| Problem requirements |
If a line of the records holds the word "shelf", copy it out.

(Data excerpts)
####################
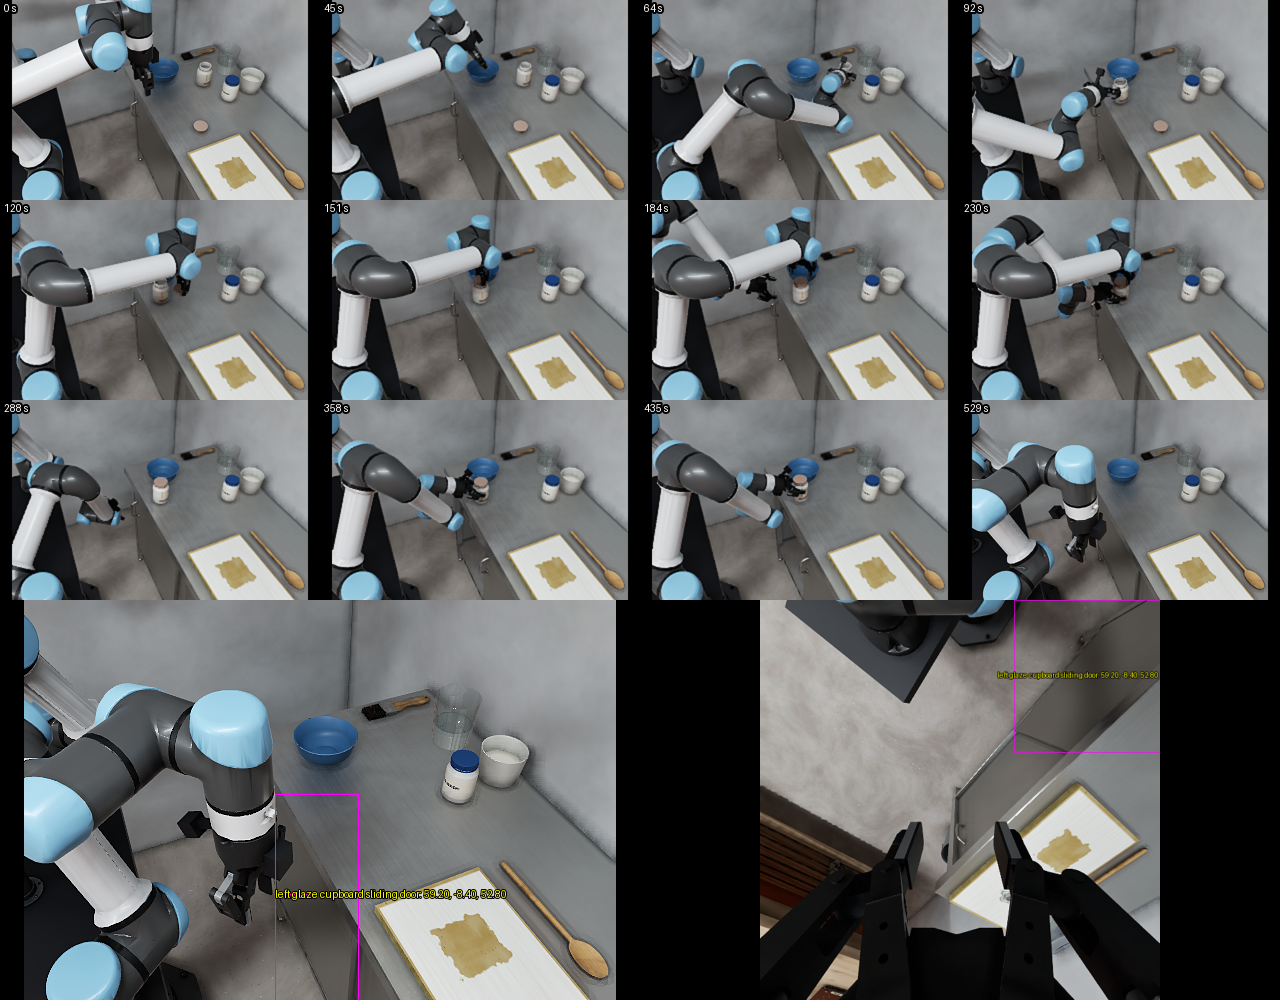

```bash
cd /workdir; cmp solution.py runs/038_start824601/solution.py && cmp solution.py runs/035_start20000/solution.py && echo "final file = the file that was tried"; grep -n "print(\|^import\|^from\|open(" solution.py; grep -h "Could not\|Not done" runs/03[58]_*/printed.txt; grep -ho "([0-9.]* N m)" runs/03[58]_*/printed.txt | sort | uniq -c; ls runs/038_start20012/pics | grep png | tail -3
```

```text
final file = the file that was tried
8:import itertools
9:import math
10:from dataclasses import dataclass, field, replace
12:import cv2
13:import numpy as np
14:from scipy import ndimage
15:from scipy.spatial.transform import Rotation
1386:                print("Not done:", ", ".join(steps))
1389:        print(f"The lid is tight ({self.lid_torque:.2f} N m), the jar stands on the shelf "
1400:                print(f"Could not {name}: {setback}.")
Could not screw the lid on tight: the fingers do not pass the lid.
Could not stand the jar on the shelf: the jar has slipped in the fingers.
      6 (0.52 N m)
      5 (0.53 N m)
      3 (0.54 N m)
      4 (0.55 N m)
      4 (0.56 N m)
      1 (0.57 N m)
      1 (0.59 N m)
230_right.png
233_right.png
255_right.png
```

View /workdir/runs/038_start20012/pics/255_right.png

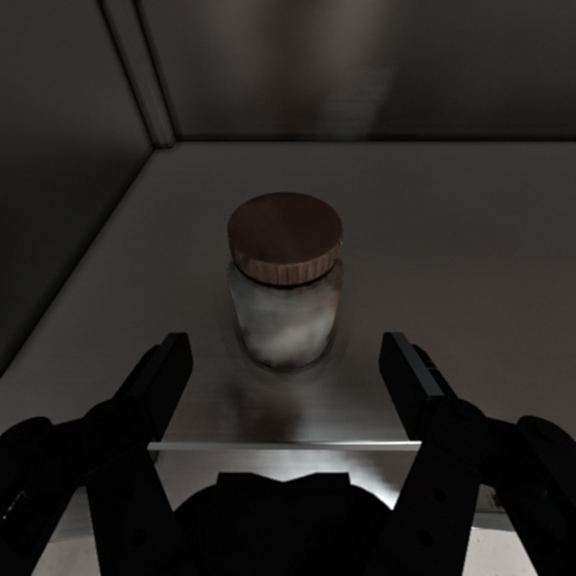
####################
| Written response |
1389:        print(f"The lid is tight ({self.lid_torque:.2f} N m), the jar stands on the shelf "
Could not stand the jar on the shelf: the jar has slipped in the fingers.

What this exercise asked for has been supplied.